= Claw tool =

Forcible entry tool used by firefighters

The claw tool (also known as the Hayward Claw Tool) is a forcible entry tool used by firefighters, made of steel, that has a hook on one end and a forked end on the other. The tool was a major component in the Fire Department of New York during the early 20th century. Over the last fifty years, the claw tool has lost prominence due to the advent of newer and more efficient forcible entry tools.

==History==
The exact origin of the claw tool, which later became the Halligan bar, is not well documented, but according to FDNY folklore, it was discovered by firefighters responding to a fire at a lower Manhattan bank. The fire was started to cover up a burglary, and during the investigation, firefighters found an unusual tool with a claw-like end that the burglars had used to break into the bank.
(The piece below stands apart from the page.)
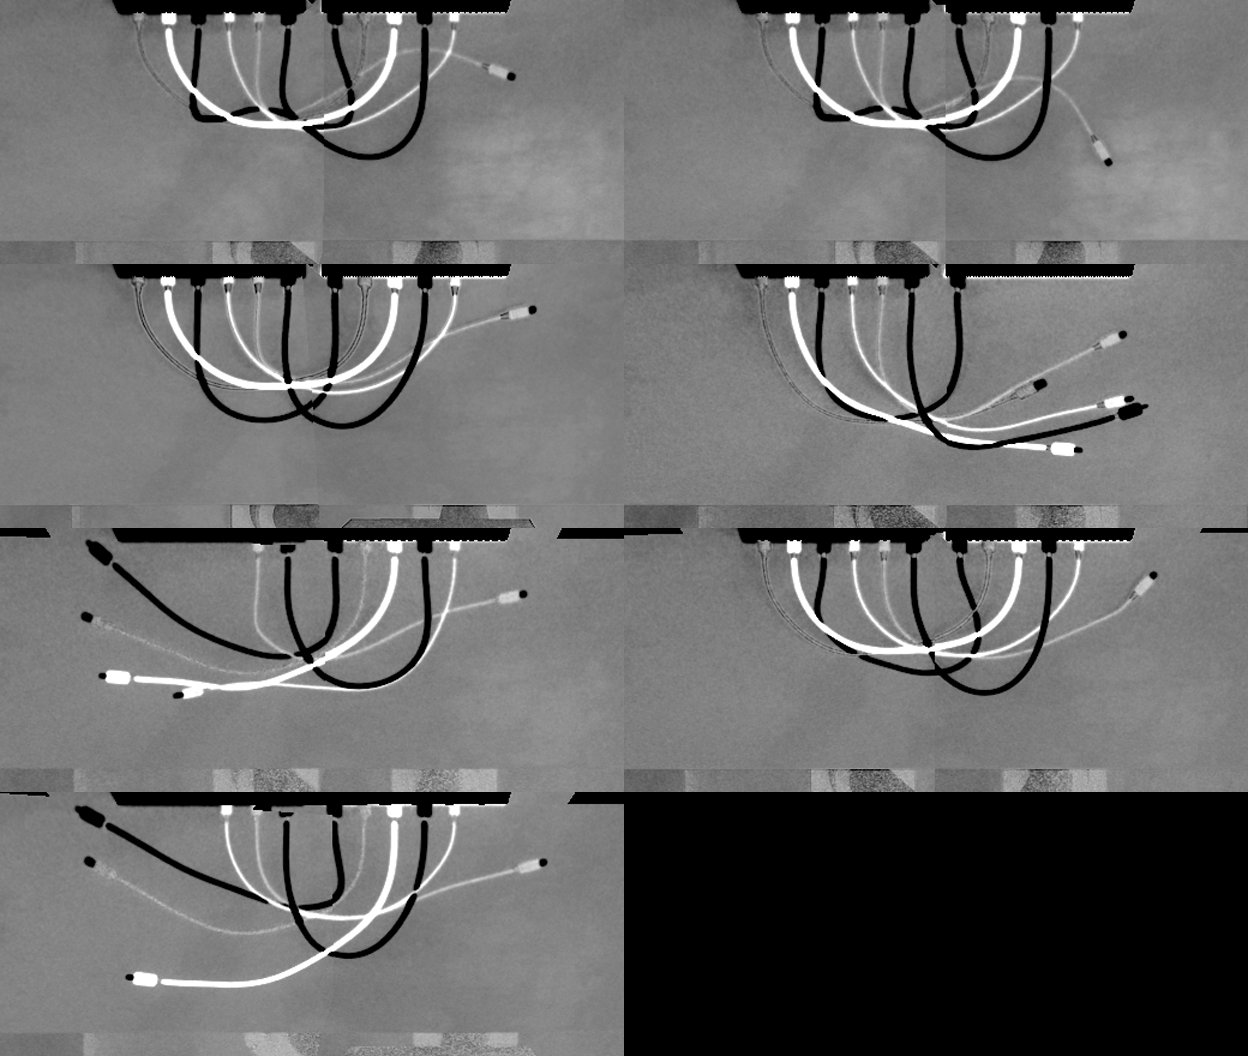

The firefighters believed that if the tool was good enough to break into a bank, it was good enough for their use, so they labeled it the "claw tool" and reproduced it many times over. It became the primary forcible entry tool used by the FDNY and is thought to be the first tool designed solely for that purpose. FDNY Deputy Chief Hugh Halligan later incorporated the fork end of the claw tool into his design of the Halligan bar in 1948.

== Design and use ==
The original claw tool weighed 12 pounds and was approximately 36 inches in length. It was designed with a claw on one end and a tapered fork on the other end.